I beneficiari del bando saranno le persone che fanno parte di un nucleo famigliare con basso isee, sicuramente non superiore ai 50mila euro. Su questa soglia, però, occorre attendere le cifre ufficiali del bando. I beneficiari, una volta ammessi in graduatoria, avranno verosimilmente un contributo massimo a testa di 30mila euro. Saranno i comuni interessati dall'acquisto della casa ad acquisire le domande di finanziamento. 

Il modello Emilia-Romagna replicato
Il bando, se così formulato, andrà a replicare quanto già visto in Emilia Romagna, dove da anni esistono contributi importanti per l'acquisto di case nei territori montani. Un incentivo che, come abbiamo visto, in molte zone è riuscito ad invertire la tendenza allo spopolamento di intere aree montane. «Incentivi come questi sono la più importante misura contro lo spopolamento della montagna – commenta il sindaco di Sambuca Pistoiese, uno dei comuni interessati dal bando, Fabio Micheletti –. Possiamo solo dire 'finalmente' anche se, occorre ammetterlo, le misure sono limitate e da sole non possono ripopolare la montagna».

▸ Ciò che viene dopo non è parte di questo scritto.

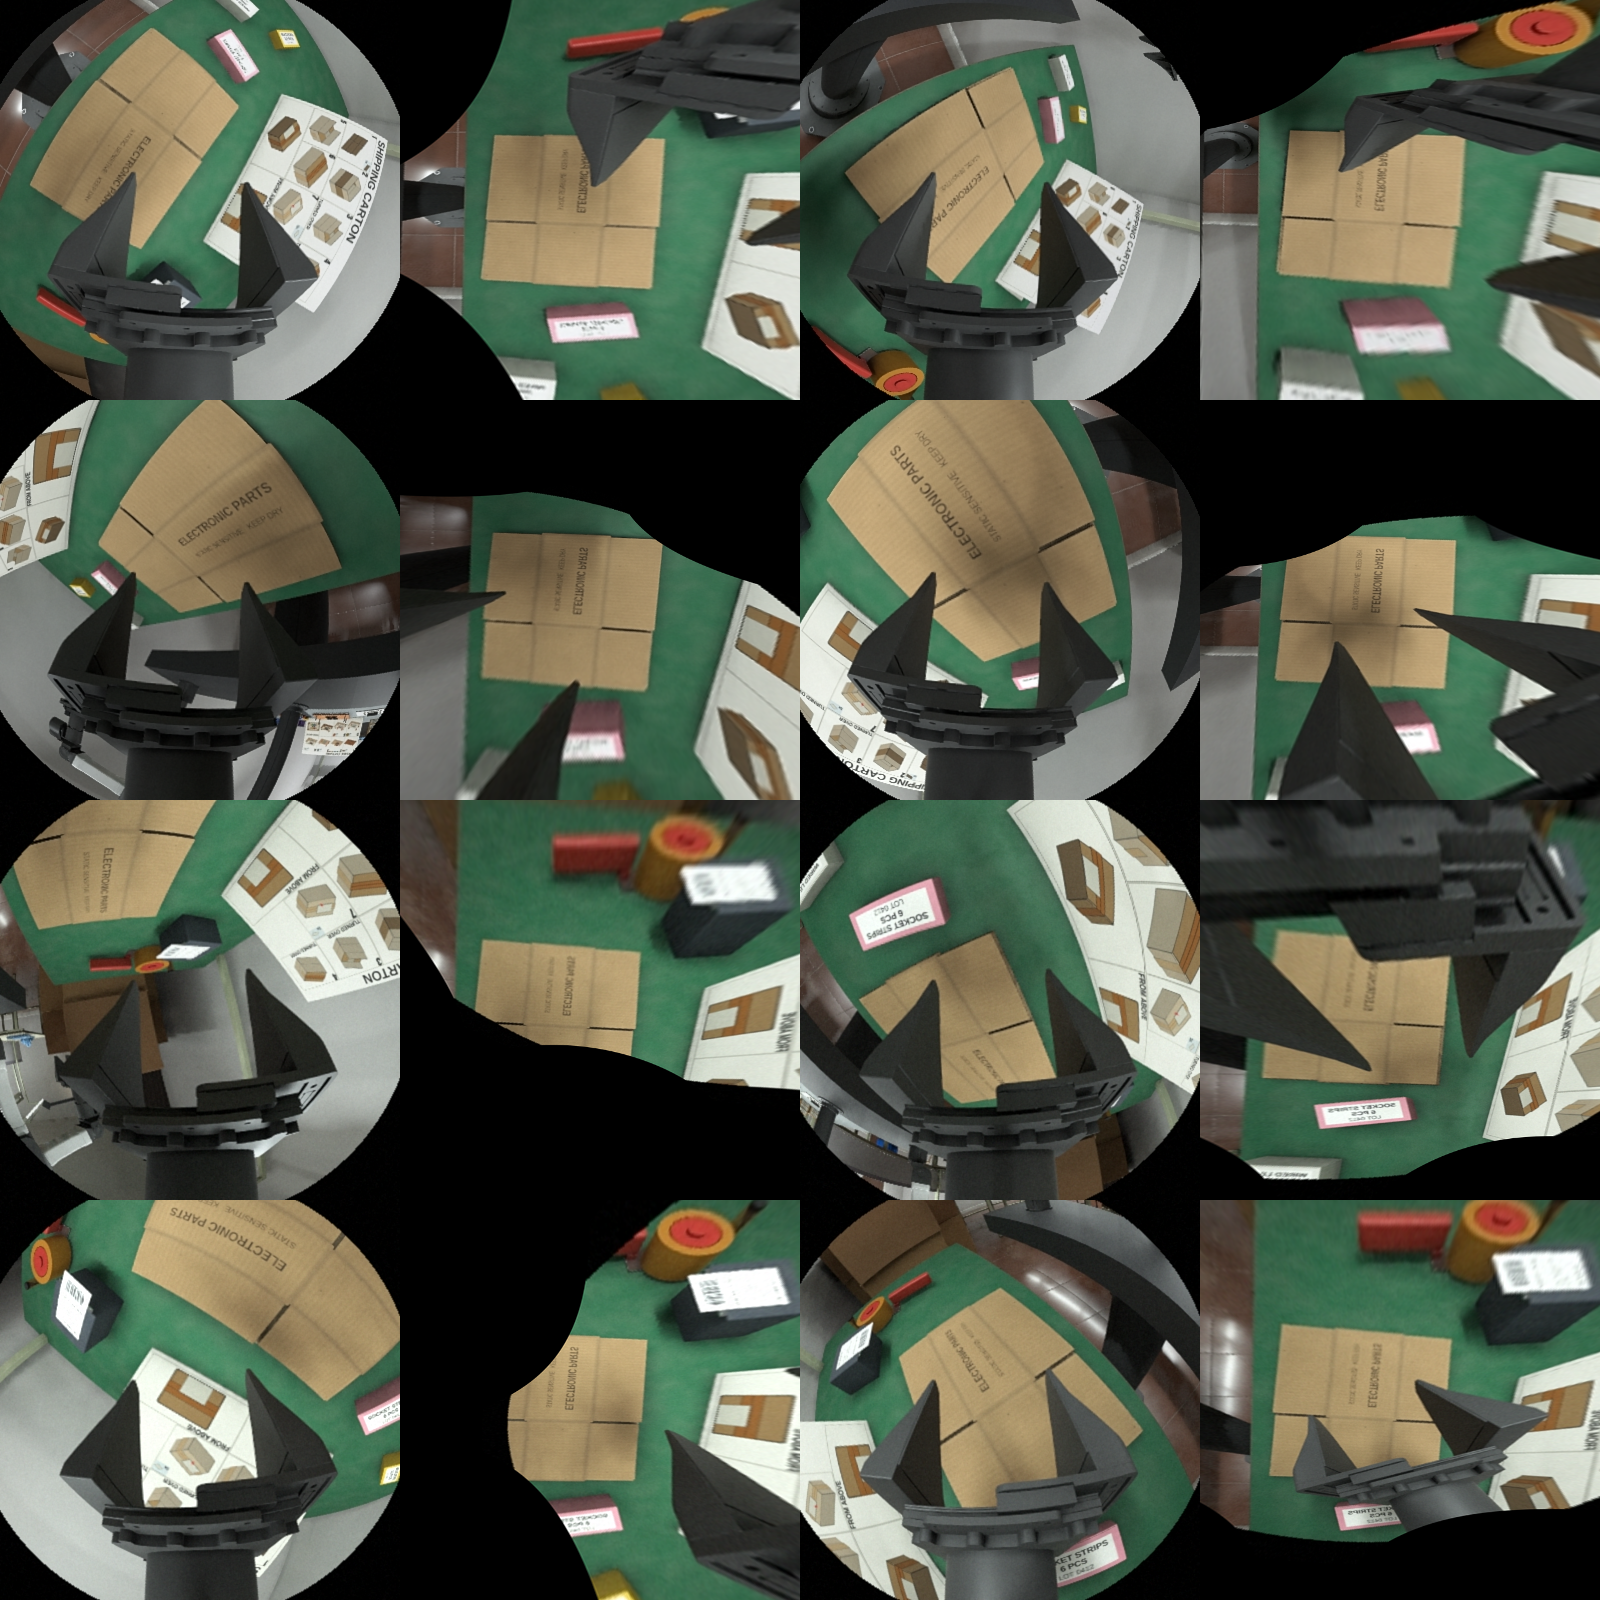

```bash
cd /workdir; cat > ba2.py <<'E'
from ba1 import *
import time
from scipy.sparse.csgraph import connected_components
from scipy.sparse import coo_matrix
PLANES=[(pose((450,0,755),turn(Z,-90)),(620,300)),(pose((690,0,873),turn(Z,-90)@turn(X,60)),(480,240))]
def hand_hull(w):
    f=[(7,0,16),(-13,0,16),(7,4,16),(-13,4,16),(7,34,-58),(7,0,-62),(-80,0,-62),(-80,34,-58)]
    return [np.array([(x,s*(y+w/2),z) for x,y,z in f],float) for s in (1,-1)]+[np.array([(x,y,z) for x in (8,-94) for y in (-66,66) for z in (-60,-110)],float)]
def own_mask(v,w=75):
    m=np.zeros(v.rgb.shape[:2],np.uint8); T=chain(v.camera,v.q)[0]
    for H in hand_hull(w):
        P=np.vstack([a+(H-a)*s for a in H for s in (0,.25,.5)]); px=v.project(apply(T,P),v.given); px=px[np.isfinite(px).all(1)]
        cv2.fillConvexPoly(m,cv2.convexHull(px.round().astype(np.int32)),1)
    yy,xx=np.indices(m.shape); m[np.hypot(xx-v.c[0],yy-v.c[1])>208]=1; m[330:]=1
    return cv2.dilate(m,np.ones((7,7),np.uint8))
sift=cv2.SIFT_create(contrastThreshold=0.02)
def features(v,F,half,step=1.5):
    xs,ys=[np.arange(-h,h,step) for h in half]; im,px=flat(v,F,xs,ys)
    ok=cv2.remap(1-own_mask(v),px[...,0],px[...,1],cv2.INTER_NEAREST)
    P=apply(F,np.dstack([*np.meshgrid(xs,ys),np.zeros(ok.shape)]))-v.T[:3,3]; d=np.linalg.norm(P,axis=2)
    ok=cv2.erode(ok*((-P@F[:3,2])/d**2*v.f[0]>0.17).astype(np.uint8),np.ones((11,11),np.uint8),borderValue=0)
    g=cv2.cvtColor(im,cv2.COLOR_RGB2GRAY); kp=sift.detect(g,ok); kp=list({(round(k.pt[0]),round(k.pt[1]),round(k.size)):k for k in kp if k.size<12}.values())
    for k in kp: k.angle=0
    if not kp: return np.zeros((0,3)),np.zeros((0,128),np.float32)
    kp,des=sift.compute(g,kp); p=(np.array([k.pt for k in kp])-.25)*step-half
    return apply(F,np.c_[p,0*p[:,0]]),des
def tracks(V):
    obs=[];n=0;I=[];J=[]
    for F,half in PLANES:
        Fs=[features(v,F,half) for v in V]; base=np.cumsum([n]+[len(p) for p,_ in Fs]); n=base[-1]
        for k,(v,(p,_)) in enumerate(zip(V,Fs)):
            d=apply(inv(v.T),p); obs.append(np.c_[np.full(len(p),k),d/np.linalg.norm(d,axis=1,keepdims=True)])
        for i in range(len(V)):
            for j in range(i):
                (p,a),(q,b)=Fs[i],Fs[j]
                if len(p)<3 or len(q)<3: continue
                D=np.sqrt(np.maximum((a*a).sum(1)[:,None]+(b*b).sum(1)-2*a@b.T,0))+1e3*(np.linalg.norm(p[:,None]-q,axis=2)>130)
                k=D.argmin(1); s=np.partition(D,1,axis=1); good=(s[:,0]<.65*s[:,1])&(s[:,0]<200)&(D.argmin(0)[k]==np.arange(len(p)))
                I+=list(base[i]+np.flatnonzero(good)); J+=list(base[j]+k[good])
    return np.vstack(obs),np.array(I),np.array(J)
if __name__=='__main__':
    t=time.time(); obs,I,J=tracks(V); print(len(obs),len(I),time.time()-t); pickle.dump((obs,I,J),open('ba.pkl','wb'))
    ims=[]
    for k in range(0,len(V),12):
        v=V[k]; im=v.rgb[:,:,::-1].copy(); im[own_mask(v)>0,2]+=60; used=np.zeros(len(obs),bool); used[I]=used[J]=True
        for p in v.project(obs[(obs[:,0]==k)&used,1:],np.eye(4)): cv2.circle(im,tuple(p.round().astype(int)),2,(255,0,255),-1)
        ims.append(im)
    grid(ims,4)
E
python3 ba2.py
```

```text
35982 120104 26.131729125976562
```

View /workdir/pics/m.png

L'opinione pubblica si divide
Un ottimo incentivo per ritornare in montagna ma, qualcuno, solleva qualche obiezione. «Indubbiamente è una buona notizia – commenta il signor Roberto Fedeli, residente sulla Montagna Pistoiese – ma avrei preferito che, prima di incentivare chi vorrà trasferirsi acquistando casa qui, venisse definito un simile incentivo per chi già risiede sulla montagna ed ha acquistato o è in affitto negli ultimi cinque anni. Sarebbe stato più giusto». Il bando, invece, dovrebbe prevedere i fondi solo a coloro che si stabiliranno in montagna per la prima volta con l'acquisto della loro prima casa. Ci sono anche altre voci critiche. 


«Più che la 'Società del fare' mi sembra la 'Società del bonus una tantum!' – commenta Rossano Gaggioli –. Per riportare la gente in montagna occorrono collegamenti veloci e sicuri e, soprattutto, una fiscalità mirata che tenga conto del livello PIù basso dei servizi rispetto alla città. Non basta un bonus per decidere una scelta che sarà per la vita: occorre ben altro ma capisco che un bonus è più utile alla politica dell'apparire che non delle complicate soluzioni strutturali».

Grande attesa per il bando ufficiale
Noi, per il momento, plaudiamo all'iniziativa. Per anni abbiamo criticato la Regione Toscana per la mancanza di forti incentivi per il ripopolamento della montagna: questa iniziativa ci sembra un ottimo inizio. Per ulteriori considerazioni e giudizi, però, attendiamo l'uscita ufficiale del bando per poterlo analizzare e commentare più dettagliatamente.